Now that we have covered memory destinations, let's look at the facilities that allow a process to write to another process's memory.


I skimmed over ptrace in the first section, but let's look at the details. As documented in ptrace(2), this system call allows a process to "observe and control the execution of another process [...]. It is primarily used to implement breakpoint debugging and system call tracing". As we've seen, its pretty powerful and perfect for injection.

Note that ptrace has a much bigger API than what is presented in this section. Here, I only try to present the main elements relevant to injection.

Attaching to a process and detaching

To trace another process, a process first "attaches" itself to the target to establish the tracer-tracee relationship, and before being able to issue control commands. However, not any process can trace any other process. Tracers must have the rights to do so. In its default configuration, Linux bases this decision on the user's credentials and capabilities and the process's credentials and capabilities. If there's a risk of exposing sensitive data or capabilities to the controlling user, attaching to the process will fail.

ptrace provides three (3) commands to attach to a process:

In practice, PTRACE_TRACEME is usually performed between a call to fork(2) and a call to execve(2). It allows for a parent, usually a debugger, to trace arbitrary programs as soon as they are started. Once signaled, the parent can then issue ptrace's control commands on the child.

PTRACE_ATTACH and PTRACE_SEIZE are essentially similar, they attach the caller to the target process, with the exception that PTRACE_ATTACH sends SIGSTOP to the target; PTRACE_SEIZE requires an additional call, PTRACE_INTERRUPT to stop the tracee.

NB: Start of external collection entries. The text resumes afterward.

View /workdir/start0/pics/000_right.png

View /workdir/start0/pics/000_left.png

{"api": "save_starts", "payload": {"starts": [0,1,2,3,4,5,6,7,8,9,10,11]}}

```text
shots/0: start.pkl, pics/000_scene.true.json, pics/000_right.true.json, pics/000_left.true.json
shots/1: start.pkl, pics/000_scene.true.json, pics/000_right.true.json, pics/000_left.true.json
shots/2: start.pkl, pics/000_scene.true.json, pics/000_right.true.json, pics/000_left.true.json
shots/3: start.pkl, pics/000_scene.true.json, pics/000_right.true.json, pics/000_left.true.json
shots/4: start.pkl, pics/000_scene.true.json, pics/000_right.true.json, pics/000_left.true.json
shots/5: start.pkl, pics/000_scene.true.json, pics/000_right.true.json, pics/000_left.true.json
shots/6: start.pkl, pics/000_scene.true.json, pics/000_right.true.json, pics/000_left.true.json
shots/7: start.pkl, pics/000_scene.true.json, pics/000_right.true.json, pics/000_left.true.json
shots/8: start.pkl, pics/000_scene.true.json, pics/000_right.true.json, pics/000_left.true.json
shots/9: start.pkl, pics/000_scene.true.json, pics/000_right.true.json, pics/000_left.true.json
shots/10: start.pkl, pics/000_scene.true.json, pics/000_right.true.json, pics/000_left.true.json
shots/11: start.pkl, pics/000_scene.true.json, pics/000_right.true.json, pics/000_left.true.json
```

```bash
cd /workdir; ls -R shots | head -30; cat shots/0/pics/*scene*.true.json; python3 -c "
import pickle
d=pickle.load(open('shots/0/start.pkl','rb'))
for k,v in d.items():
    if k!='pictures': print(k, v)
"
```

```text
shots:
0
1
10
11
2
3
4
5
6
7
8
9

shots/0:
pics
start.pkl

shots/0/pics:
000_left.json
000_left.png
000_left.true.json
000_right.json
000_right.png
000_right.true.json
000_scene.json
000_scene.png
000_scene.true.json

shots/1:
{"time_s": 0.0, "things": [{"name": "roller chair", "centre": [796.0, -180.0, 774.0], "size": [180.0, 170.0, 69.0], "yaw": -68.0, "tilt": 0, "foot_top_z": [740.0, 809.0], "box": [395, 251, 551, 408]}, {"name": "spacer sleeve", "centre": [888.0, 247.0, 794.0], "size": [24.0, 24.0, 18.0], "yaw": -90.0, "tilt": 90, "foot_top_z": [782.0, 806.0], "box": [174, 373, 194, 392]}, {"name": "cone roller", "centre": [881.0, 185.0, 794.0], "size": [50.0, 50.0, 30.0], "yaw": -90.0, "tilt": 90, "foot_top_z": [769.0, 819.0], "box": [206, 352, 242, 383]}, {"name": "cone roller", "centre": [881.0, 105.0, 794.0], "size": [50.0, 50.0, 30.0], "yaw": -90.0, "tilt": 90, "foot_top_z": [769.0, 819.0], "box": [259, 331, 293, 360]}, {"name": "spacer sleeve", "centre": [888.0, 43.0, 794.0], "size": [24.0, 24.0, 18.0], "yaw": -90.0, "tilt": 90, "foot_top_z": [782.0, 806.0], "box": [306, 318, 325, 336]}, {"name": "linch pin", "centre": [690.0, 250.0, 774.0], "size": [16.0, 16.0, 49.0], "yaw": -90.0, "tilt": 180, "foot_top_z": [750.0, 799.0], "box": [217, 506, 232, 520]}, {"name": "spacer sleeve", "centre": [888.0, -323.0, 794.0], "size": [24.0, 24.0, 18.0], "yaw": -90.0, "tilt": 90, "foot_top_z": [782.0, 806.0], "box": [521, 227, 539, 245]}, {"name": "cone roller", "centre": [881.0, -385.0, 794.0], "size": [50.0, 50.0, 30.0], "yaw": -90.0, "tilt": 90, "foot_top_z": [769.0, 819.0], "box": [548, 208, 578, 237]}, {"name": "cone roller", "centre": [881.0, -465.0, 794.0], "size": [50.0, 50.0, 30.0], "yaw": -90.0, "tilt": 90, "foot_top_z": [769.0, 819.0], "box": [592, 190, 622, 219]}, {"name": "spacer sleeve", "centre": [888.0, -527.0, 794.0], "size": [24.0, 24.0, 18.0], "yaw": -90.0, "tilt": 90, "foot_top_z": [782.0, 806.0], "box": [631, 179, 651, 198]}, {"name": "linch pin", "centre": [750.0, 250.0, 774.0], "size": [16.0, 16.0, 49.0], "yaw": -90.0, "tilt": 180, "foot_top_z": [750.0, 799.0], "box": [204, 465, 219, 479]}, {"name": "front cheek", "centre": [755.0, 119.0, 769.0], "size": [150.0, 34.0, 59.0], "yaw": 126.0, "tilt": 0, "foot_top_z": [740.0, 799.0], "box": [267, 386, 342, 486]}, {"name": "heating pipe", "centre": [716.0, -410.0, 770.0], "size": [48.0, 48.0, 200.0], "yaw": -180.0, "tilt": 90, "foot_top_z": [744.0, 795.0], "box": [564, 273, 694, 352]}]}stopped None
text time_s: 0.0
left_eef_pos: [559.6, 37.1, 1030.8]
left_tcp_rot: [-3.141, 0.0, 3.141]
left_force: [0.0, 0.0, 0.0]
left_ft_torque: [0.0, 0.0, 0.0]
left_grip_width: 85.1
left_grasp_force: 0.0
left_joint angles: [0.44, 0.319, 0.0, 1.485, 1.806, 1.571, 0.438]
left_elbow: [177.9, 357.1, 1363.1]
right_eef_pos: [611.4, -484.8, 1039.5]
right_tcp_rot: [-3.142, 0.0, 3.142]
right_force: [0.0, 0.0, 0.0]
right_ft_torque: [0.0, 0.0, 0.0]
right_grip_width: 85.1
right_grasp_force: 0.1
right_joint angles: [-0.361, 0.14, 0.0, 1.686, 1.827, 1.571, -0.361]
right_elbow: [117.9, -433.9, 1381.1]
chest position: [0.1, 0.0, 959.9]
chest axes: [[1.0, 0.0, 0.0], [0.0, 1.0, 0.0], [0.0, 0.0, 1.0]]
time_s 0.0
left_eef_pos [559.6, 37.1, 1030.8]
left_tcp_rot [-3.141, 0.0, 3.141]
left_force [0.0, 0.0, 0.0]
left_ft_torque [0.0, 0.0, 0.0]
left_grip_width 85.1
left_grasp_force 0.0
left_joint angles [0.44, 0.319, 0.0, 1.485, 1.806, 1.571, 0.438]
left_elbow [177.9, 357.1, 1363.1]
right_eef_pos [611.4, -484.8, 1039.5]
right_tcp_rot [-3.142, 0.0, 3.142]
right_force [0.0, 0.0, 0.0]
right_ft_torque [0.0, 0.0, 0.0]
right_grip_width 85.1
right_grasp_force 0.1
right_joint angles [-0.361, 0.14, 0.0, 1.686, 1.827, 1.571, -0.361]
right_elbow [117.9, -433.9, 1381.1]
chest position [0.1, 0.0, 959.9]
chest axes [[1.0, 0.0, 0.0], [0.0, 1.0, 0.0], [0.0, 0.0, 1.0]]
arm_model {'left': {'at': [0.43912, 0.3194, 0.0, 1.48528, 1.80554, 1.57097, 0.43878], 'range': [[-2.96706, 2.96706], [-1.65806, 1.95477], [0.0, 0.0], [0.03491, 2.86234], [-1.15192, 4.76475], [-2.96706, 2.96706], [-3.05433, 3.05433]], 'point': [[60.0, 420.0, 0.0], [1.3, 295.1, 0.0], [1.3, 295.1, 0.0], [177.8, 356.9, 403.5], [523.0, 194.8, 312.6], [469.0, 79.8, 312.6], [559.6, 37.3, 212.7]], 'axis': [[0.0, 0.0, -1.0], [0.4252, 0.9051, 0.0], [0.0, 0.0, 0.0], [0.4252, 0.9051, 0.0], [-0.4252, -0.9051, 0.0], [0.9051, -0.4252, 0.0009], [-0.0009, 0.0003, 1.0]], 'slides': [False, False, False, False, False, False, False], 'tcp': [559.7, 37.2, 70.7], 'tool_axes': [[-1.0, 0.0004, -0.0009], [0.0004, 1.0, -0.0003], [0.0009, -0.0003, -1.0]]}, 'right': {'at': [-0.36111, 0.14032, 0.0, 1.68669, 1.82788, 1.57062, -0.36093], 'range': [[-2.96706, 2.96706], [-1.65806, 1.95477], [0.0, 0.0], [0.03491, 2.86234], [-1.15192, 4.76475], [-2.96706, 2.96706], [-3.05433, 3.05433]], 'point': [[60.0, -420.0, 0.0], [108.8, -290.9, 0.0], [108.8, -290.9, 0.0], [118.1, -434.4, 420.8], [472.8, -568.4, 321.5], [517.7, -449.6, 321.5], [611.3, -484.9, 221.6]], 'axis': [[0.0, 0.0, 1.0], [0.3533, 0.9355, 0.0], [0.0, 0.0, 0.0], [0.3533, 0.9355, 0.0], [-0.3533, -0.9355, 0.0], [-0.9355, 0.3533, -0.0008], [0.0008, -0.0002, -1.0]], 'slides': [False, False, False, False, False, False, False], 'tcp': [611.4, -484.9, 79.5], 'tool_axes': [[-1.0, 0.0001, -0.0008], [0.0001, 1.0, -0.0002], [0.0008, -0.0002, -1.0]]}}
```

In all cases, the tracer must wait for the tracee to be stopped before being able to issue commands. This is usually done with the wait family of system calls; such as waitpid(2).

Programs demonstrating each commands are available in the project's repository.

Reading data

When the tracee is stopped, the tracer can use a variety of ptrace commands to collect information. The two (2) I've used so far are the PTRACE_GETREGS and PTRACE_PEEKTEXT. The former, as its name implies, allows the tracer to get the values of the general-purpose registers (there's a separate call for FPU registers, PTRACE_GETFPREGS, and then another, PTRACE_GETREGSET). PTRACE_PEEKTEXT is used to read the .text section of a process. Well, that's not entirely true, on Linux, PTRACE_PEEKTEXT can read arbitrary memory regions and is identical to PTRACE_PEEKDATA; the two (2) can be used interchangeably.

If you read ptrace(2)'s manpage, you'll notice an other PTRACE_PEEK* command: PTRACE_PEEKUSER. Per its manpage section, it can be used to "read a word at offset addr in the tracee's USER area, which holds the registers and other information about the process (see <sys/user.h>)". Yes, unintuitively,PTRACE_PEEKUSER can be used as an alternative to PTRACE_GETREGS5.

Writing data

The PoCs also used the following commands to modify the injected-into processes: PTRACE_SETREGS and PTRACE_POKETEXT. As their name implies, they're used to set the value of the general-purpose registers and write data to an arbitrary memory location, respectively. PTRACE_POKEDATA and PTRACE_POKEUSER have similar semantics.

An important aspect of ptrace's ability to write to memory is that it completely ignores memory protection flags. Even the target page is not marked writable, ptrace will happily write to it; this behavior is sometimes called "punch through". This ability makes it a lot simpler to perform injection.

Controlling execution

The other ptrace capability that was used in the first section is its ability to execute a single instruction (called "single stepping" or singlestep) of the target process. More precisely, the PTRACE_SINGLESTEP command was used to execute the syscall instruction in order to invoke mmap and get a new memory region allocated for the injected shellcode.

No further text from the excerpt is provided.